Che farsene delle correlazioni tra ambiente e pratiche culturali? Perché tutto torni, basta pensare a noi umani come a quei primati che in effetti siamo. Andiamo a scoprire due nuove specie di scimmie: di loro non sappiamo nulla, se non che una vive sugli alberi di una foresta amazzonica e l’altra vaga per le lande desolate della Namibia. Un esperto di proscimmie potrà stabilire in anticipo (e assai accuratamente) i diversi comportamenti sessuali delle due specie, qual è la più aggressiva, quale la più territoriale e via dicendo. In questo senso siamo soggetti alle influenze dell’ambiente naturale come qualsiasi altra specie.
Ma ci distinguono due grandi differenze. Nell’uomo le eccezioni alla regola sono molte e più complicate, rispetto agli altri primati. In fondo il nostro vecchio e brutto mondo giudaico-cristiano-musulmano ha prodotto anche gente pacifica come i quaccheri o i sufi. Invece, nessun babbuino della savana, habitat che favorisce gli onnivori, si è mai convertito, per questioni etiche, alla dieta vegetariana.

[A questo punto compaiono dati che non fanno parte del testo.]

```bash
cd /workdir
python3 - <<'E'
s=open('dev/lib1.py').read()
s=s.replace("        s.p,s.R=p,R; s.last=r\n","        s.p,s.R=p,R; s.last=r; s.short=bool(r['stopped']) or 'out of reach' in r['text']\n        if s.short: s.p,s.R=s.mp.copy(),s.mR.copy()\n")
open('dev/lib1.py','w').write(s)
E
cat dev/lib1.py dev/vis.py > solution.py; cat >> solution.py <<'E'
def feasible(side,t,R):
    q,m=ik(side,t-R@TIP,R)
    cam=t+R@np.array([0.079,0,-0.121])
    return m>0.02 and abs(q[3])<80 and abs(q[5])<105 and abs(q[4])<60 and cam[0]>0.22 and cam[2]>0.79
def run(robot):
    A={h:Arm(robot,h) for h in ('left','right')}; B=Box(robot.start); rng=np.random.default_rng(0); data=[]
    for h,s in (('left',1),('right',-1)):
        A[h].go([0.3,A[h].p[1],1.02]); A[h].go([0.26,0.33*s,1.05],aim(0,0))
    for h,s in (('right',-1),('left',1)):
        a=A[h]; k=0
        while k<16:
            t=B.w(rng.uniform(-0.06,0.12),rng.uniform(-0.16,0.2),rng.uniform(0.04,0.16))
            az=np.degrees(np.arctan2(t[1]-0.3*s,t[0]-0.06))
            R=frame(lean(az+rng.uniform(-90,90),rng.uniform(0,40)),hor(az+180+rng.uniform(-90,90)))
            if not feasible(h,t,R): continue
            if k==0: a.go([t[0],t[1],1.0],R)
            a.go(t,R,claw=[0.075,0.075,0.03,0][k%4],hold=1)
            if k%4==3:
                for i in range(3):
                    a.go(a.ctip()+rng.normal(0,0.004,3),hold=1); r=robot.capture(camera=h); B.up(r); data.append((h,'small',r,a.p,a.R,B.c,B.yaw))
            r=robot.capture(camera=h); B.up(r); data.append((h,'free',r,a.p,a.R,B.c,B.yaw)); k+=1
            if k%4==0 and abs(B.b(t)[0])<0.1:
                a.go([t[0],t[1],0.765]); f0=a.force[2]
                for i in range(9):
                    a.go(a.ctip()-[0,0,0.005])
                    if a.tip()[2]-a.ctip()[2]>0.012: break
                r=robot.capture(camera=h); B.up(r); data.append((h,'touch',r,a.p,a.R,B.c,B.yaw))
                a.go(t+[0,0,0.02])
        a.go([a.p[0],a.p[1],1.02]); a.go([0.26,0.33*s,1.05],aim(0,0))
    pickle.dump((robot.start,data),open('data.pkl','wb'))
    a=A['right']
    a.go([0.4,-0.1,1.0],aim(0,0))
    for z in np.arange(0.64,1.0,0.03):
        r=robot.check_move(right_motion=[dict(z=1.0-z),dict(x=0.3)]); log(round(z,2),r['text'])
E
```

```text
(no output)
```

Il secondo tratto distintivo della cultura umana è la sua inclinazione esistenziale. Non mi riferisco solo al grado d’influenza che le condizioni ambientali hanno esercitato sul modo di costruire le punte di freccia o se, durante una cerimonia nuziale, si suona il sonaglio prima o dopo aver danzato con il teschio di iena. In ballo ci sono le preoccupazioni profonde e categoriche dell’uomo: dio esiste (o gli dèi esistono)? E si occupa (occupano) di noi? Che succede quando moriamo e quanto le azioni compiute in vita pesano su ciò che viene dopo? Il corpo è una cosa fondamentalmente sporca e vergognosa? E il mondo è fondamentalmente un luogo ospitale?
In fin dei conti, se vogliamo trovare risposte a queste domande estremamente personali, individuali, dobbiamo ammettere un sottofondo biologico. Ormai conosciamo i molti modi in cui la genetica, la neurochimica e l’endocrinologia sono coinvolte nella depressione, tanto da far vedere alle persone la vita come un bicchiere mezzo pieno o mezzo vuoto. Abbiamo addirittura cominciato a scoprire una biologia della fede religiosa: ci sono danni neurologici che causano manie religiose, e disturbi neuropsichiatrici associati a modi di pensare “metamagici”.
Ci sono regioni del cervello che regolano la maniera più o meno rigida con cui un organismo s’interroga sui rapporti di causa-effetto, con la conseguenza potenziale di offrire dei punti di vista segreti su quello strano fenomeno che chiamiamo fede.
Per rispondere alla domanda “come sono diventato ciò che sono?”, dobbiamo riunire una miriade di fattori sottili e interconnessi, dalle pressioni evolutive che, milioni di anni fa, hanno dato forma al nostro gorgo genetico, all’attivazione dei neurotrasmettitori avvenuto un microsecondo fa. Forse è giunto il momento di inserire nella lista un’altra strana variabile biologica: quando i nostri antenati s’interrogavano sui grandi quesiti dell’esistenza lo facevano contemplando una cortina inestricabile di alberi o un orizzonte senza fine?